Dora tried not to judge but cautiously took them at face value. She could only imagine how hers sounded to them, probably overly sappy and dramatic. 


She moved on to the next one. 


Collective Memory Bank: File 12 of 15
ID: Ruhan Watson 

Something flashed, and I opened my eyes—disoriented, confused. My mother stroked my hair and told me it was just lightning. I sat up, trying to understand where I was. 

The air was cold, damp. We were in a cave, huddled at its center, where straw and thick quilts had been laid out. Water dripped somewhere in the dark, echoing deep into the stone. 

I stood. My mother didn’t stop me—she followed. Together, we stepped carefully toward the mouth of the cave. 

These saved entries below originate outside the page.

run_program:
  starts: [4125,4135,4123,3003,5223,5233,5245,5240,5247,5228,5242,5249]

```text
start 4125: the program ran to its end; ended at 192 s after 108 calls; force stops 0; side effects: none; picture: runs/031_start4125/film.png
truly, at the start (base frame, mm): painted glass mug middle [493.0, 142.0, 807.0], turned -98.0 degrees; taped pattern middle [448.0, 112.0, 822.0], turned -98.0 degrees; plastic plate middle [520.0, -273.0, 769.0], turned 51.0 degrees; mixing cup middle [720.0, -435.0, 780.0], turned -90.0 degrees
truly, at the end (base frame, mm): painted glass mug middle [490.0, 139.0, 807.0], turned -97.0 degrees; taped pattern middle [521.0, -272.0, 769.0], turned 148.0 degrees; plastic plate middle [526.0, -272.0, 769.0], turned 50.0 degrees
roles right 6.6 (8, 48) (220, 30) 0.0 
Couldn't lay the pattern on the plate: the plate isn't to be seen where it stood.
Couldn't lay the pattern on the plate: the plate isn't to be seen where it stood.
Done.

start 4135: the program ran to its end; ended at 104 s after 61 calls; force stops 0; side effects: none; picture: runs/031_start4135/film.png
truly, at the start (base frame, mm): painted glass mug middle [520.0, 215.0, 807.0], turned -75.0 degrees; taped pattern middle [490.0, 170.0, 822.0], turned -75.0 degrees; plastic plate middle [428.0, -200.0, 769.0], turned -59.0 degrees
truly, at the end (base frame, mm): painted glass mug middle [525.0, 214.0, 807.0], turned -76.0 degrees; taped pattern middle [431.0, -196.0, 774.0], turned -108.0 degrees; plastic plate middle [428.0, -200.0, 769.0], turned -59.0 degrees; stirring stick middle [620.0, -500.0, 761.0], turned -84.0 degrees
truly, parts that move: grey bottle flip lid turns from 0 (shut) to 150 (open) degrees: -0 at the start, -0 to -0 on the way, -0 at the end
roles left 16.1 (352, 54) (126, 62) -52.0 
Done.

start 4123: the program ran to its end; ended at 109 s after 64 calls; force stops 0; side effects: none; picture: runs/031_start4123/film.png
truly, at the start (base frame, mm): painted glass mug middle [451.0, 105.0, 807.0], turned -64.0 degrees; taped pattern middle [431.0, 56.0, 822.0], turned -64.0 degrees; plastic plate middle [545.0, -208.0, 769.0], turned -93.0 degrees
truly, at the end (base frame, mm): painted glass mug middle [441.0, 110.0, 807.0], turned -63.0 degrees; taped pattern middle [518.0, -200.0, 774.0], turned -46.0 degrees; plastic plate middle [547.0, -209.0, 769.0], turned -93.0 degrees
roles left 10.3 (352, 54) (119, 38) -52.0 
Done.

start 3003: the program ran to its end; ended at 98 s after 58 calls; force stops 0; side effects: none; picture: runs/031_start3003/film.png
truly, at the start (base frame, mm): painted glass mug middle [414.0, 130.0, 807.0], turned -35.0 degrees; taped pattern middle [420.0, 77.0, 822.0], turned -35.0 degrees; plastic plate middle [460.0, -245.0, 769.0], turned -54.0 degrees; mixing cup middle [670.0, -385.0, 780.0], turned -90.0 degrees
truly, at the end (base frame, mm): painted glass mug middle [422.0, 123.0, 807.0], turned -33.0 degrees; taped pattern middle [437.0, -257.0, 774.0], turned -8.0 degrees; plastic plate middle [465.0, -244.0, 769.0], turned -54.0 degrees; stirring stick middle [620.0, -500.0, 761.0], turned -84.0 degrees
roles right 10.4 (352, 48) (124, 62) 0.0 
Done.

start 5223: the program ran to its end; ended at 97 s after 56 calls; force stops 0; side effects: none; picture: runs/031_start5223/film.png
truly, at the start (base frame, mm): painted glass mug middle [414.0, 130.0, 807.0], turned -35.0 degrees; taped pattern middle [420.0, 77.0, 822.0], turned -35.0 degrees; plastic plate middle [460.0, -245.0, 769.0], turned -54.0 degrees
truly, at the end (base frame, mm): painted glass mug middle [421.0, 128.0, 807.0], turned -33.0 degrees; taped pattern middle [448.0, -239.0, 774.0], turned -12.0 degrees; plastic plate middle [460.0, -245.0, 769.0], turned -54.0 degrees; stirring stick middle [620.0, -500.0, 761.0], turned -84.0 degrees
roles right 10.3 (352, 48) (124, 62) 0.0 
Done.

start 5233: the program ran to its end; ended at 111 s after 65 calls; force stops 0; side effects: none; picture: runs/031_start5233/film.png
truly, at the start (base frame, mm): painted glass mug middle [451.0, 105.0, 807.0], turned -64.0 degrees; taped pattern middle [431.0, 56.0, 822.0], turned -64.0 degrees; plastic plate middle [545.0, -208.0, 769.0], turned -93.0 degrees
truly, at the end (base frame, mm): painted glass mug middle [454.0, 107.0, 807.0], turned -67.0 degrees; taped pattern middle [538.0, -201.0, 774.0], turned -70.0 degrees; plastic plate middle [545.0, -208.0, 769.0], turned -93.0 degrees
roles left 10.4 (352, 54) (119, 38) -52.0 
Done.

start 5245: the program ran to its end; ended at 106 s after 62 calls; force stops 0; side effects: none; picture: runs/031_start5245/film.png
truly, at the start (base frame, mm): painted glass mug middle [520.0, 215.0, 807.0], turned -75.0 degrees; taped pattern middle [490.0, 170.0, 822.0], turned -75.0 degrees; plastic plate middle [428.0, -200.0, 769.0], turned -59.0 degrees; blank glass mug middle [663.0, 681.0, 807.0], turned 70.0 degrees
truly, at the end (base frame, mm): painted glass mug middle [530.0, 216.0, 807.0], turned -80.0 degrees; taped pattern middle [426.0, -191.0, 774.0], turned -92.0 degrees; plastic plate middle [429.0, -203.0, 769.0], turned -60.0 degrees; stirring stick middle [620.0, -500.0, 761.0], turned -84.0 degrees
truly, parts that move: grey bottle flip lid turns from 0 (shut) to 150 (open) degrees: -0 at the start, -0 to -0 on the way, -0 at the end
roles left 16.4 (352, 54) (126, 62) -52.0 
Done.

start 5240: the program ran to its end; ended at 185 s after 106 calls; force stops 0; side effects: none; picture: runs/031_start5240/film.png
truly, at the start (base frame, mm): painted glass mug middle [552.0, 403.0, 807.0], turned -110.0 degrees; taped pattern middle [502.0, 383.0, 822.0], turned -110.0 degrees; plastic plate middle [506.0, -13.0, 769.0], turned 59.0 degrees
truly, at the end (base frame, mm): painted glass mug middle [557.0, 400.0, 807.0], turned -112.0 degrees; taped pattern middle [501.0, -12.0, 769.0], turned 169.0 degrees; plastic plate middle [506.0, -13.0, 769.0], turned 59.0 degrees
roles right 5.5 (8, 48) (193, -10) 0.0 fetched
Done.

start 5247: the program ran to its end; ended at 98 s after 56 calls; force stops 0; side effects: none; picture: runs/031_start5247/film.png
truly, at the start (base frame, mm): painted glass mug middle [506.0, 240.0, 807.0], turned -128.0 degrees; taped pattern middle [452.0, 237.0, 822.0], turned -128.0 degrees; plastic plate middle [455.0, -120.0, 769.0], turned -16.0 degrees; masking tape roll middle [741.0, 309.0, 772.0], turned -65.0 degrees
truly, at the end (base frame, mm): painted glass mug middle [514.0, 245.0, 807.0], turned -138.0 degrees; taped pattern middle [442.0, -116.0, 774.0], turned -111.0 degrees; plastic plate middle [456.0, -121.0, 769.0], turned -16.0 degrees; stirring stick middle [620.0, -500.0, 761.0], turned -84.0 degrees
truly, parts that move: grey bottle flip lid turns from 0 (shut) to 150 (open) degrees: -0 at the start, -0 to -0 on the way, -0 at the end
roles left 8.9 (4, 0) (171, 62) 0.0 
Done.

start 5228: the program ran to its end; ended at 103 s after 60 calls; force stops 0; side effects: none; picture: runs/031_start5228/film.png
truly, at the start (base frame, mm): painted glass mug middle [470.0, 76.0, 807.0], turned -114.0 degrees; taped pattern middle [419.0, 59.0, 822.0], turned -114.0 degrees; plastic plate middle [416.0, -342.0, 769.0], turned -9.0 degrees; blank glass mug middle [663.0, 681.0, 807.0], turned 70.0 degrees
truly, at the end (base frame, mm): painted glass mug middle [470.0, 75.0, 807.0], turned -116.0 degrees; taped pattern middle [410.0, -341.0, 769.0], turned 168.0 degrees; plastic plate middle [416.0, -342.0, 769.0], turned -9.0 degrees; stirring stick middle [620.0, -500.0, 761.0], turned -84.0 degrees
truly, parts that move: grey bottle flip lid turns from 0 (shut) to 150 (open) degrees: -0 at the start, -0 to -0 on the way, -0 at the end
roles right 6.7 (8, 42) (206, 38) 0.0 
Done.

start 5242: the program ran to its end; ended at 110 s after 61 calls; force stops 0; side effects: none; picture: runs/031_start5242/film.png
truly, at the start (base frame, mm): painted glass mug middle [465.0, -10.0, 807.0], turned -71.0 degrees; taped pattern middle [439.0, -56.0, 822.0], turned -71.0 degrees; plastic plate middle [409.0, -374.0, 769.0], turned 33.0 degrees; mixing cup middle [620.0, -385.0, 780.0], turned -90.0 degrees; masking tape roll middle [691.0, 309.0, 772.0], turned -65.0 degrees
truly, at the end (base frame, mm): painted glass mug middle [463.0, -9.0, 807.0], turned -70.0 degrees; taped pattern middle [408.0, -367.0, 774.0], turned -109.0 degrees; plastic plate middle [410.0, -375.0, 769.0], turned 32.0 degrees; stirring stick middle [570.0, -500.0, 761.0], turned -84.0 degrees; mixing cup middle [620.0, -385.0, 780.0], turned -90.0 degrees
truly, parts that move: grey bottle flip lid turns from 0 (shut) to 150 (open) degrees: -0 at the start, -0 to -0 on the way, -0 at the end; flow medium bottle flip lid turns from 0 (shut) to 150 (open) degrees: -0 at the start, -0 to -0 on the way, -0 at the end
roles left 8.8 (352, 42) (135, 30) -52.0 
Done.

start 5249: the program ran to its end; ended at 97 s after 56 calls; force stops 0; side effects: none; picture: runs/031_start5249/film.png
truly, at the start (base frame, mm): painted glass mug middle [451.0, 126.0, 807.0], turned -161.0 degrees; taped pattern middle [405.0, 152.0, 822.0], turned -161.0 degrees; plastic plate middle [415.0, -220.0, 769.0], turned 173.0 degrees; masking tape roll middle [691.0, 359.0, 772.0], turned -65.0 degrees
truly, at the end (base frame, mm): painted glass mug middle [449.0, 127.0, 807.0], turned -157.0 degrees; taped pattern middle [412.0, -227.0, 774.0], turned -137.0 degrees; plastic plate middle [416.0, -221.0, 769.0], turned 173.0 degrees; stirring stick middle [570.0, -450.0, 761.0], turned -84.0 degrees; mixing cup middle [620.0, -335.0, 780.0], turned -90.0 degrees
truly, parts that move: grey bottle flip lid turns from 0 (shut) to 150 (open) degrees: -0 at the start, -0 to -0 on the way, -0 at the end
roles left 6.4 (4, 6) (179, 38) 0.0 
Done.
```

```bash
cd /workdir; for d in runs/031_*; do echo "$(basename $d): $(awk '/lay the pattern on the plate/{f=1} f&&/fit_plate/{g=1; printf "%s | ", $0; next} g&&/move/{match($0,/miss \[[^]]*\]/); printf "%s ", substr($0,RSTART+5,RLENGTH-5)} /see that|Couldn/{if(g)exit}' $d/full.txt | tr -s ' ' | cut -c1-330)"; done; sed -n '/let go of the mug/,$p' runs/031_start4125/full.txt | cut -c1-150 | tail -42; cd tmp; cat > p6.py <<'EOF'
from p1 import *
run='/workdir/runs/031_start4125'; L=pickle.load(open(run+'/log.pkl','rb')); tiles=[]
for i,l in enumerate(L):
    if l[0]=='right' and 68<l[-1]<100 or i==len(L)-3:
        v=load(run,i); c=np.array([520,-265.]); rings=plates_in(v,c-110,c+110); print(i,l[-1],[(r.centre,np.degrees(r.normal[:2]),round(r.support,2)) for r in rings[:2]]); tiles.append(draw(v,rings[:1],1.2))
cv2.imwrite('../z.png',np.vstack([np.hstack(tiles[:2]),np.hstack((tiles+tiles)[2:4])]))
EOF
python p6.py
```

Far below, our village lay still. It was hard to make out shapes in the darkness, until lightning cracked across the sky. 

“The town is on fire!” I gasped. “We have to go back! We have to help!” 

My mother took my arm gently and shook her head. “No, Ruhan. The town is not on fire.” 

“Then what is that?!” 

“Look closer. The center of town.” 

I let my eyes adjust. She was right. It wasn’t the whole town—just a massive bonfire at its heart. So large and fierce that, in the lightning, it made everything look like it was burning. 

“Why? What’s happening?” 

Her voice was quiet. Pained. “They’re removing the infected ones.” 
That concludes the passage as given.